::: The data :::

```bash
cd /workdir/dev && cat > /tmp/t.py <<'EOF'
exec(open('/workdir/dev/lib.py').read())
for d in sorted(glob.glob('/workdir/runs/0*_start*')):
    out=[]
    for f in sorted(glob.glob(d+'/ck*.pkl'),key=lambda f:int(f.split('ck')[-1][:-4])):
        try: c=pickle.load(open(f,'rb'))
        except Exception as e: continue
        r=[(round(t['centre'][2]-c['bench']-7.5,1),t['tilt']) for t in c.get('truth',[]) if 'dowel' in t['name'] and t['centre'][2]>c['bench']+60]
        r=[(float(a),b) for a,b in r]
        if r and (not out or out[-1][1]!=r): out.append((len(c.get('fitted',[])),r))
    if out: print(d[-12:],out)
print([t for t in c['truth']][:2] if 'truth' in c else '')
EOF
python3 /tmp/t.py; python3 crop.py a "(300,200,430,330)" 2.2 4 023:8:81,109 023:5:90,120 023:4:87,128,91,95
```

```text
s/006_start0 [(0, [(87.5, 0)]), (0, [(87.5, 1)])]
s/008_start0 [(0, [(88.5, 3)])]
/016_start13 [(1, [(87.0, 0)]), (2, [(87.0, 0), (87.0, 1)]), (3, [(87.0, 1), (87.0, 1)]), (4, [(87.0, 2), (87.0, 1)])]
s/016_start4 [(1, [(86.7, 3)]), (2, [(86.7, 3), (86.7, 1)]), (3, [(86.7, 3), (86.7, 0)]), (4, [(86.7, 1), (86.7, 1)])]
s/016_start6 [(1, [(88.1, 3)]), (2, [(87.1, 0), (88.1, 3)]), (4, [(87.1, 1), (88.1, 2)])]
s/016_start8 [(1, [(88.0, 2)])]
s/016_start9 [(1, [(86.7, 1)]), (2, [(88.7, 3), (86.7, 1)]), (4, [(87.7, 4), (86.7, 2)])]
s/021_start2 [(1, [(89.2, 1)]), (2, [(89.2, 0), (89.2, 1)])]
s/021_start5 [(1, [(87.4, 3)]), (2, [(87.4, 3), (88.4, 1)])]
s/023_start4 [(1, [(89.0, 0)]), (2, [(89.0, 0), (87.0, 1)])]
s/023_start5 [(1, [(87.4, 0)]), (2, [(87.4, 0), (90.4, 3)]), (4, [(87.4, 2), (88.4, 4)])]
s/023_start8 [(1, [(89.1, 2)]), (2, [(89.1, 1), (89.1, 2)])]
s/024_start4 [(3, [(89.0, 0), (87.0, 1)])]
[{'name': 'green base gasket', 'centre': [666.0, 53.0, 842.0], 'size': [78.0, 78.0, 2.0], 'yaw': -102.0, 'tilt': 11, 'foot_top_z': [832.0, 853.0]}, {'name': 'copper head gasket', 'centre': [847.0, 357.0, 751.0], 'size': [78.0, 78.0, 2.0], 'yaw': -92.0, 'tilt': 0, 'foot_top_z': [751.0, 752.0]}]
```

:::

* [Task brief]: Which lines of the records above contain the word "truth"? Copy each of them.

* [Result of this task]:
        r=[(round(t['centre'][2]-c['bench']-7.5,1),t['tilt']) for t in c.get('truth',[]) if 'dowel' in t['name'] and t['centre'][2]>c['bench']+60]
print([t for t in c['truth']][:2] if 'truth' in c else '')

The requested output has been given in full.